Ce numéro des Voix du Wallon est dédié à Carole, qui nous a quittés cette année pour suivre ses parents de l'autre côté de l'océan.

Elle avait participé avec nous

aux Portraits de classe que nous avions écrits l'an dernier en quatrième.

Cette année, en troisième, c'est sans elle que nous avons continué l'aventure, en essayant de composer cette mosaïque qui forme, espérons-le, un certain portrait de notre classe. Il nous semble que, même absente, elle y a apporté sa part.

Pour préserver notre liberté et parfois aussi notre pudeur, nous avons laissé tous ces textes anonymes; le nombre de textes écrits par chacun est variable.

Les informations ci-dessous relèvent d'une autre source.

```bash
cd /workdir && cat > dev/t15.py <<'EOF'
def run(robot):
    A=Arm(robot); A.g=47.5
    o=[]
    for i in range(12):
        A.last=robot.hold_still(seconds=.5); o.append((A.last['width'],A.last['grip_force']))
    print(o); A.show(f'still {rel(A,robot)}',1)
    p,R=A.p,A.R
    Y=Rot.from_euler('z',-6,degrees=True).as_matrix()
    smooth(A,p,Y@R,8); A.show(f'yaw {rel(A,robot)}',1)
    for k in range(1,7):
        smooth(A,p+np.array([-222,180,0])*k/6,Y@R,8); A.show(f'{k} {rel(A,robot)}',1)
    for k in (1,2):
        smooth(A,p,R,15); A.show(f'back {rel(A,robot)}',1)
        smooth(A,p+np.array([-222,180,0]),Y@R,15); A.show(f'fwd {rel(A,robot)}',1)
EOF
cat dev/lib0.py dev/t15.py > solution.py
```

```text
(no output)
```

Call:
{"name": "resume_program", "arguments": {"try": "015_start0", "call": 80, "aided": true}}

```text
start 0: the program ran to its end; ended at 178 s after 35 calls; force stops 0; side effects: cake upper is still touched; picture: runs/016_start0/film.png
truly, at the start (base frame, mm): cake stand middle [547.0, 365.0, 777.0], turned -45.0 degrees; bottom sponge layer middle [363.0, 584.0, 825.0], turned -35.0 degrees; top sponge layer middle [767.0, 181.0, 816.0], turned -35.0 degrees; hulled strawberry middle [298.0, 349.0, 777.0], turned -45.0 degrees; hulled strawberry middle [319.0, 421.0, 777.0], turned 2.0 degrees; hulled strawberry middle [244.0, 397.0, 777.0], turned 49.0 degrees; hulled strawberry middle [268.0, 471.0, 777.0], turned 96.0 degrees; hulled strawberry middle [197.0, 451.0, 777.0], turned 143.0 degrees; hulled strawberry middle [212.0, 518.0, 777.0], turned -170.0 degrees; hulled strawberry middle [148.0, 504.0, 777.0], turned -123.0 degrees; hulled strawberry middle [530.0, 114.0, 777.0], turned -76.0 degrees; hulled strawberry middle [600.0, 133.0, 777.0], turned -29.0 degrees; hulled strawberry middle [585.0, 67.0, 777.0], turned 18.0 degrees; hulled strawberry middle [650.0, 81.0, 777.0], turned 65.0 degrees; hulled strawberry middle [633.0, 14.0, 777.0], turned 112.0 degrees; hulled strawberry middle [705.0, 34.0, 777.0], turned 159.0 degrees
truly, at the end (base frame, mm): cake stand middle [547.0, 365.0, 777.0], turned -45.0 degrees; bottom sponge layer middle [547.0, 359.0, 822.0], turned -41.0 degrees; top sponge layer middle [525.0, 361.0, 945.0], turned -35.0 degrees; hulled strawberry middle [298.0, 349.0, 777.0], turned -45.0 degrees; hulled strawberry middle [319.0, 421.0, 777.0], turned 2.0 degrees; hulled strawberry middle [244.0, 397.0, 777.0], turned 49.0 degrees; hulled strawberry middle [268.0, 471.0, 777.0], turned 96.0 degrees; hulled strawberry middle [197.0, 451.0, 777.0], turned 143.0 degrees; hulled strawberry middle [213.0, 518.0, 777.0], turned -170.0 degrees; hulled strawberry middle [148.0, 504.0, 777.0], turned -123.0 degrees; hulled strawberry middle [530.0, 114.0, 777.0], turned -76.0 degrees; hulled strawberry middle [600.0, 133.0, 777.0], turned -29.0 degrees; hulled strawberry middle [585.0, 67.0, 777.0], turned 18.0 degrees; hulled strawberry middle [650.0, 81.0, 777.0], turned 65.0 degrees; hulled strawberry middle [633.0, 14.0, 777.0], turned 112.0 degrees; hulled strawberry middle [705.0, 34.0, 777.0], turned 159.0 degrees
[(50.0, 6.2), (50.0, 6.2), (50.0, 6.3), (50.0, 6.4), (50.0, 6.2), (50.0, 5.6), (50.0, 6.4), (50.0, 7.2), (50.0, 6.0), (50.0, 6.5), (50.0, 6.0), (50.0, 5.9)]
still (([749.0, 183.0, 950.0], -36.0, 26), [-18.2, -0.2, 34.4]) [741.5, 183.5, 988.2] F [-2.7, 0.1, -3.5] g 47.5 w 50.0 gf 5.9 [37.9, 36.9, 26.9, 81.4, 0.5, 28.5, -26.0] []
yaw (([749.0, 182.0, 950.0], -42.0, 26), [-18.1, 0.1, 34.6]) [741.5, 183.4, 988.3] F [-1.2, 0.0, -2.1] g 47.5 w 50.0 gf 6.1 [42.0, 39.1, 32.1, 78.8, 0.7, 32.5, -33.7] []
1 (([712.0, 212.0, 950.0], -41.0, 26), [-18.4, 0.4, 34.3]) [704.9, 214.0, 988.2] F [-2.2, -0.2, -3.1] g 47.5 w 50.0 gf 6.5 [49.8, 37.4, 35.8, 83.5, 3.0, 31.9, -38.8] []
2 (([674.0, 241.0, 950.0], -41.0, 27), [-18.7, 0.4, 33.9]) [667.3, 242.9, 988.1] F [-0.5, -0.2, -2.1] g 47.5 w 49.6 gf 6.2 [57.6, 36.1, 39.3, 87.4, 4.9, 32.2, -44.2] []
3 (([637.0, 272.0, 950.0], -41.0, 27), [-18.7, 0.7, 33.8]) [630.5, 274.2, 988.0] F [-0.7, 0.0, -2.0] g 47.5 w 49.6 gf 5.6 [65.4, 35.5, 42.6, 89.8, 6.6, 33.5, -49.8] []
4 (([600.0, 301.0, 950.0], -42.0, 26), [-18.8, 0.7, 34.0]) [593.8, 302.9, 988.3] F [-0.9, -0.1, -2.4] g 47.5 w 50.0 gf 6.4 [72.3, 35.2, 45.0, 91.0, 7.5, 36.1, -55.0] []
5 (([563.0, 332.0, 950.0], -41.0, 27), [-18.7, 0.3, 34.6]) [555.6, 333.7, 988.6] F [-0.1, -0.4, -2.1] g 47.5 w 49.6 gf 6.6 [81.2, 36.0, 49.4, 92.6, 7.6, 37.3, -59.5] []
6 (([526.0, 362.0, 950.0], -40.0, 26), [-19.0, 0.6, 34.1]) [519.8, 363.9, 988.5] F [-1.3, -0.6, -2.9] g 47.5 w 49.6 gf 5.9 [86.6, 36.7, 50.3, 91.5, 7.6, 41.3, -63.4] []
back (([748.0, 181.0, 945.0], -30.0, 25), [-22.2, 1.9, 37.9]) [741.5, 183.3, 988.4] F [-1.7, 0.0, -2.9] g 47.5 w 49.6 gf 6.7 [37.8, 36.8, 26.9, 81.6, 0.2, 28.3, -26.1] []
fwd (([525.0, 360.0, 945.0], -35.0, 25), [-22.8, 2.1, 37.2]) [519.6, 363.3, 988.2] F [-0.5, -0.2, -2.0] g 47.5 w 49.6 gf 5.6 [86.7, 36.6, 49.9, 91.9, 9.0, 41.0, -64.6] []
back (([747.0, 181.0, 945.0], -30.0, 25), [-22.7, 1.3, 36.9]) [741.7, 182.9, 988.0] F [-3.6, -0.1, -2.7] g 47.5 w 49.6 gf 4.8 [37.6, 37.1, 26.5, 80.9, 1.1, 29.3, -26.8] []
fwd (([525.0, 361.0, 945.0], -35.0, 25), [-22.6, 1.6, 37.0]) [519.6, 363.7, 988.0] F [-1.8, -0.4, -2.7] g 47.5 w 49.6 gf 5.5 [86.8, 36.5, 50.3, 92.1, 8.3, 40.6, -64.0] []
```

Nous voici avec nos noms retrouvés: Hasna Chafouk, Agnès Crinière, Romaric Da Costa, Sandrine De-nul, Ludovic Despretz, Yannick Ducouet, Patricia Fartura, Claire Ferry, Nicolas Garnéro, Philippe Gavrilovic, Dorothée Girardin, Denis Gonçalves, Linda Guillaume, Hayet Hajèje, Mohamed Harkat, Noëmie L'orphelin, Michael Lambert, Cédric Lévy, Jordane Marié, Julien Masson, Myriam Oussaïd, David Renélien, David Rodriguès, Mohamed Zammouri, Nicolas Zaneskis.